The remaining types of category B designated matter (at paragraph (e), (f)
and (g) of the definition of that term) mirror the types of category A
designated matter described at paragraphs (c), (d) and (e) of the
definition of that term.  These provisions apply in a similar way.

Sunset Clauses
The sunset clauses for the designated matters (as described below) ensure
that the exemption does not continue into the future, when other business
as usual transactions would be subject to State/Territory laws regarding
stamp duty and other taxes.
The proposed stamp duty and tax exemption for category A designated matters
(under proposed subsection 98(4)) ceases to operate 24 months from the day
that the Communications Minister makes a declaration under section 48 of
the Companies Bill that, in the Communication Minister's opinion, the NBN
should be treated as built and fully operational (see subclause 98A(3)).

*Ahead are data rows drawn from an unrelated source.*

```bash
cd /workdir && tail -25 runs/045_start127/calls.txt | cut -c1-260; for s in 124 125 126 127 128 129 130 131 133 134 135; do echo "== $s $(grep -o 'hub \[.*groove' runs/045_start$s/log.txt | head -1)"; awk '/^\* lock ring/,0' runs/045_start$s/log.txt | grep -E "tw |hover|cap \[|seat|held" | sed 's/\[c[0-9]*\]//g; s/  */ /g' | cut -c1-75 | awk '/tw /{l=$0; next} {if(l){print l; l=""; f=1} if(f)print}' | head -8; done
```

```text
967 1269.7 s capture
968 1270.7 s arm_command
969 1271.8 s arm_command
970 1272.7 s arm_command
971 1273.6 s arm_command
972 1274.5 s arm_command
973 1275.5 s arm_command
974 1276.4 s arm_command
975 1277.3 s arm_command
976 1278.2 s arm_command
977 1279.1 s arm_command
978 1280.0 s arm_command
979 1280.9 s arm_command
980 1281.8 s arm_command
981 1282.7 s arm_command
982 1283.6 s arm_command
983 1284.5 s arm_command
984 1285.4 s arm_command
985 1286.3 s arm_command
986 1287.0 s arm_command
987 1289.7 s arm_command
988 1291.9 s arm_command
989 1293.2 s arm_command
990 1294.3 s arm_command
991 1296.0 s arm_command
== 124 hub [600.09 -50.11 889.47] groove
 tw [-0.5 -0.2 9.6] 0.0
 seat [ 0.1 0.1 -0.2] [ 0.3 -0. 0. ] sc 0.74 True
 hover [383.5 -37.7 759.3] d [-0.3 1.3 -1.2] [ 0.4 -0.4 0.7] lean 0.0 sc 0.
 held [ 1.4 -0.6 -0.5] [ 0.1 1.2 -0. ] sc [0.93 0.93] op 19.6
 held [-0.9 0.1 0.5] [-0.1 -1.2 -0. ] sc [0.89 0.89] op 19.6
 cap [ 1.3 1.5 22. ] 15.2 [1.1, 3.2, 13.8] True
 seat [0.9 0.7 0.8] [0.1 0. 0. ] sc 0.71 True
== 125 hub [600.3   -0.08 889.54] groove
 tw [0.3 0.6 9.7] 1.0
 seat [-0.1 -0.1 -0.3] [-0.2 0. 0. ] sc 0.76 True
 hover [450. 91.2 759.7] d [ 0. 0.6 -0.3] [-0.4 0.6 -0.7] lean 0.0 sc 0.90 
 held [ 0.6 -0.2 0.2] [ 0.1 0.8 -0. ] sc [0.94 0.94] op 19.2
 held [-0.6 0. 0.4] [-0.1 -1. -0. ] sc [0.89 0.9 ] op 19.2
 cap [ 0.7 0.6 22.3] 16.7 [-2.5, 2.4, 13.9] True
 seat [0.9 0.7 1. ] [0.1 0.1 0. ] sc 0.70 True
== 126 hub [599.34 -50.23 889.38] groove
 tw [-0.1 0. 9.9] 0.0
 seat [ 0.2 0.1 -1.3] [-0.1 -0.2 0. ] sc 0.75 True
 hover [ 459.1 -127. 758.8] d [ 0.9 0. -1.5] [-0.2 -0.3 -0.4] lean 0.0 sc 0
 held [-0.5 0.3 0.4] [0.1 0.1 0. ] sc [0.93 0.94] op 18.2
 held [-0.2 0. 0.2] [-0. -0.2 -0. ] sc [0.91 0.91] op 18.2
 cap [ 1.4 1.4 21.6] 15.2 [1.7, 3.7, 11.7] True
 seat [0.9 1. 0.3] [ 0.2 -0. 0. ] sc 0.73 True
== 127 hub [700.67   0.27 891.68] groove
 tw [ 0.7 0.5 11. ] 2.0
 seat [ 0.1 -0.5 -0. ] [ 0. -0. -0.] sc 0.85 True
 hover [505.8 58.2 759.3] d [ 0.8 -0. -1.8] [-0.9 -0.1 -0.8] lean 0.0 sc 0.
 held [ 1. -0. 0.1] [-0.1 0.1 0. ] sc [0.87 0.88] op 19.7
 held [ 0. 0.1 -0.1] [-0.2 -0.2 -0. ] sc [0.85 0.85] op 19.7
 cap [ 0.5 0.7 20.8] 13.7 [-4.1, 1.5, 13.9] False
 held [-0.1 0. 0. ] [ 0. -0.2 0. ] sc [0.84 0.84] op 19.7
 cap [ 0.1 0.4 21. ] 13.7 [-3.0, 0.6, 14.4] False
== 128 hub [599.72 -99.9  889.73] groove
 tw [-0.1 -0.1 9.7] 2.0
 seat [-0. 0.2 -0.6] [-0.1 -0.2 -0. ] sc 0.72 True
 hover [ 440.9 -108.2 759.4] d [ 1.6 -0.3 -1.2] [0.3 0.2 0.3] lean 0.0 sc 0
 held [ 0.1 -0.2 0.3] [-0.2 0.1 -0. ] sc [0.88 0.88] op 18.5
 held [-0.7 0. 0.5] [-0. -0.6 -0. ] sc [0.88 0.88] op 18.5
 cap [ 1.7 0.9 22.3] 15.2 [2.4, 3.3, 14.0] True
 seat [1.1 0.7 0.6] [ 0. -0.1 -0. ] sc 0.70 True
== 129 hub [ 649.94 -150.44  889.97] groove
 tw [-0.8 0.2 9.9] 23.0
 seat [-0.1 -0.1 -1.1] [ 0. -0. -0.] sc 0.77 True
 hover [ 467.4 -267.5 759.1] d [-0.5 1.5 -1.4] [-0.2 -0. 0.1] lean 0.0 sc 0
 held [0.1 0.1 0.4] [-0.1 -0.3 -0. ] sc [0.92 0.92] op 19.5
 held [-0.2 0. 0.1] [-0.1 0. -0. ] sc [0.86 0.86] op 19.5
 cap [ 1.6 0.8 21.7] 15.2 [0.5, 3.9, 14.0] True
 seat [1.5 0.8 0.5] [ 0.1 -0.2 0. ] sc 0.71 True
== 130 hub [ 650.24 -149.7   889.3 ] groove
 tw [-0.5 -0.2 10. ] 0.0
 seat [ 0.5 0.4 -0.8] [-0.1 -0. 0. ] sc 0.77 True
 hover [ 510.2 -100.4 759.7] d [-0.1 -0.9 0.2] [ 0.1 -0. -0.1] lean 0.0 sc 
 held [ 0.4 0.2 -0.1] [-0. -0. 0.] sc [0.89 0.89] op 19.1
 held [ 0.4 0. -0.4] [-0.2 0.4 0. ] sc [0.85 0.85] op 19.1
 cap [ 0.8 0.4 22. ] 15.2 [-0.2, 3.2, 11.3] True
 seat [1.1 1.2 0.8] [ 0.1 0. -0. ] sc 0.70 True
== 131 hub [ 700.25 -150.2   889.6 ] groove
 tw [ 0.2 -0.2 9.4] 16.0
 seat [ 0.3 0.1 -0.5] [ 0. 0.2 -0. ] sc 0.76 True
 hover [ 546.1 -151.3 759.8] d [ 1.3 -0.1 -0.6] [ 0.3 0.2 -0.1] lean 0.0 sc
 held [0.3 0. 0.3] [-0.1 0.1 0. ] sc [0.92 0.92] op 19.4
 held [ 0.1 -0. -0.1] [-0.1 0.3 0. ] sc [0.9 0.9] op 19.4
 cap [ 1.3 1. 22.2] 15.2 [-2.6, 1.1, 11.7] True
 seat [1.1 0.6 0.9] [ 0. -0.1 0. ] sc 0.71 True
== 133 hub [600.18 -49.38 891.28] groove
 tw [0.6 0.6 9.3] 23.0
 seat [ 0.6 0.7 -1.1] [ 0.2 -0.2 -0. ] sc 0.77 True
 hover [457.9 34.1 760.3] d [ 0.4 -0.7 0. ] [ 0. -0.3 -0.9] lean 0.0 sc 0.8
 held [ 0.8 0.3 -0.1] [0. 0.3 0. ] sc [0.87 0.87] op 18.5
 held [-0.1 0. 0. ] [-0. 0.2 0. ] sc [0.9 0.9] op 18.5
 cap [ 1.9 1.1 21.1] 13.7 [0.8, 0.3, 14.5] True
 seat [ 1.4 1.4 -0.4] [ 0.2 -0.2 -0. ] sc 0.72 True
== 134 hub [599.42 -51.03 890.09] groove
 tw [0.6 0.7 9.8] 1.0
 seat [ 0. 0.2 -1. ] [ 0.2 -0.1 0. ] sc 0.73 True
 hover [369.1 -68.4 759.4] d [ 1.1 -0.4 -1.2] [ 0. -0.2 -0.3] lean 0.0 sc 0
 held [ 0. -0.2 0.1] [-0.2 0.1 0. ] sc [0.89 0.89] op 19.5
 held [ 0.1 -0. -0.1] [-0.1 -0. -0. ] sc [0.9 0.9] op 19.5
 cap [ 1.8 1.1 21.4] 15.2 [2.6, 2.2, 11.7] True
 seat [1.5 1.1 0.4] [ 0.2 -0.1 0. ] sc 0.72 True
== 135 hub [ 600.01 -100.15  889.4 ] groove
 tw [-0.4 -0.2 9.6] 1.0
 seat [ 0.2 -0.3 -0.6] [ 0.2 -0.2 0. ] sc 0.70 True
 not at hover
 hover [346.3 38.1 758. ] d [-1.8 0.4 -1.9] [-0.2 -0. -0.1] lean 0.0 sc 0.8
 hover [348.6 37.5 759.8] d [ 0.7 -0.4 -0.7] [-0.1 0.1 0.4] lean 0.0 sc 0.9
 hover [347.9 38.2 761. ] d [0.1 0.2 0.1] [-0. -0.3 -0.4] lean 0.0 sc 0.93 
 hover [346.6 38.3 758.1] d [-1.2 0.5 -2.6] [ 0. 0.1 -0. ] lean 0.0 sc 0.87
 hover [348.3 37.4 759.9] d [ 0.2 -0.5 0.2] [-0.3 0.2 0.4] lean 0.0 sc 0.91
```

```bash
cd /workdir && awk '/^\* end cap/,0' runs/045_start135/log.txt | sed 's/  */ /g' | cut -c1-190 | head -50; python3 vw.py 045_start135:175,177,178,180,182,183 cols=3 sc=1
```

The timeframe aligns with the migration timeframe proposed for the NBN.
The migration of customers is expected to commence during the rollout of
the NBN and proceed on an incremental basis, but continue for up to 24
months after the NBN is built and fully operational. Accordingly, the
timeframe covers the additional period after the rollout that is necessary
to complete the migration.
The proposed stamp duty and tax exemption for category B designated matters
(under subclause 98A(4)) ceases to have effect from the day that the
Communications Minister makes a declaration under section 48, that, in the
Communication Minister's opinion, the NBN should be treated as built and
fully operational (see subclause 98A(5)).  This expiration trigger point is
selected because any transfer of a conduit, wire or cable, or giving of
access to a facility, site or service, is expected to have been completed
by the time the roll out of the NBN is complete.
Transitional definitions
Proposed subclause 98A(7) is necessary because of the proposed
retrospective commencement of new clause 98A (see amendment (1) above). It
ensures that key definitions set out under the Companies Bill are treated
as having been in force from 22 March 2011 (the date of commencement of
clause 98A) until the date that section 5 of the Companies Act commences.